52nd Annual Meeting of the APS Division of Plasma Physics
Volume 55, Number 15
Monday–Friday, November 8–12, 2010;
Chicago, Illinois
Session UI2: Space and Astrophysical Plasmas II
2:00 PM–5:00 PM,
Thursday, November 11, 2010
Room: Grand Ballroom CD
Chair: Mark Nornberg, University of Wisconsin-Madison
Abstract ID: BAPS.2010.DPP.UI2.1
Abstract: UI2.00001 : Formation and Interaction of Flux Ropes in 3D Collisionless Magnetic Reconnection
2:00 PM–2:30 PM
Preview Abstract
Abstract
Author:
William Daughton
(Los Alamos National Laboratory)
Magnetic reconnection is important in a diverse range of applications including solar
flares, geomagnetic substorms and a variety of astrophysical problems. For
collisionless regimes, most kinetic studies have considered ion-scale current sheets
using 2D models. These layers are unstable to the tearing instability which gives
rise to the onset of reconnection and the formation of magnetic islands. As the
dynamics develops, new electron-scale current layers are formed extending
outwards from the diffusion regions, and these are often unstable to the formation
of secondary islands. In this work, we demonstrate there are some profound
differences in extending these previous 2D results to real 3D systems. With a finite
guide field, tearing modes are unstable at resonant surfaces across the initial layer,
corresponding to oblique angles relative to the standard 2D geometry. The 2D
models artificially suppress these oblique modes and greatly restrict the manner in
which magnetic islands can interact. In real 3D systems, both primary and
secondary islands correspond to extended flux ropes, which can interact in a variety
of complex ways not possible in 2D. Here, we address these challenges using Vlasov
theory and 3D kinetic simulations. The linear stability of collisionless tearing is
calculated using an exact integro-differential treatment, and these results are
compared with an asymptotic approach to gain insight into the range of unstable
oblique modes and the main parametric dependencies.

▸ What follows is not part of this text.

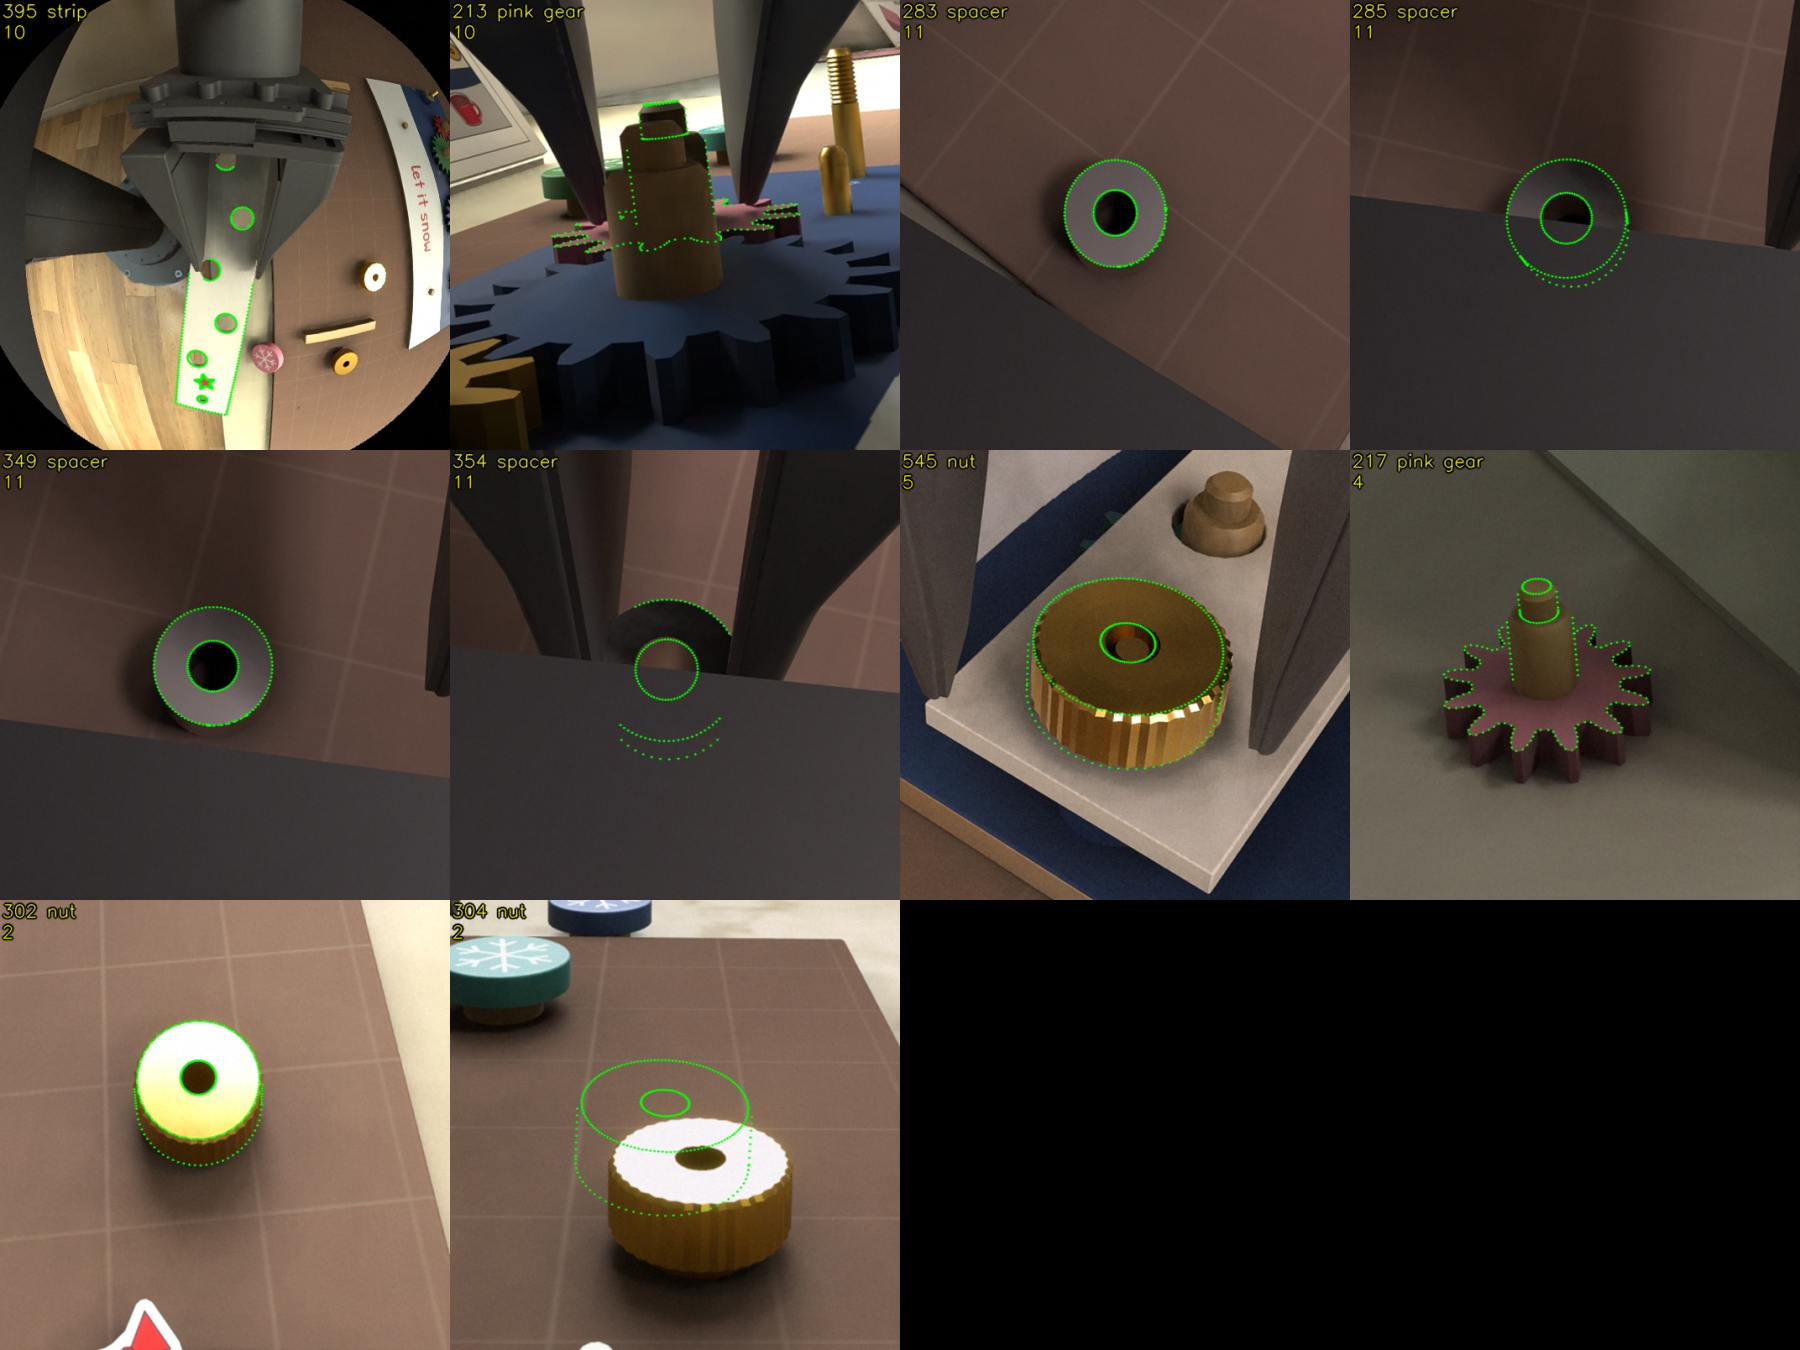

The results are used to guide
and interpret 3D kinetic simulations performed on two petascale computers ({\em
Roadrunner} and {\em Kraken}). These unprecedented simulations, using up to ~1.3
trillion particles, have revealed an inherently 3D evolution featuring the formation
and interaction of flux ropes within the initial current layer, followed by the
subsequent generation of secondary flux ropes within the elongated current sheets
extending outward from the diffusion region as well as along the separatrices.
These results may have far-reaching implications for a range of basic issues,
including the structure of the exhaust, the dissipation rate of magnetic energy, the
generation of stochastic magnetic fields and the transport of particles.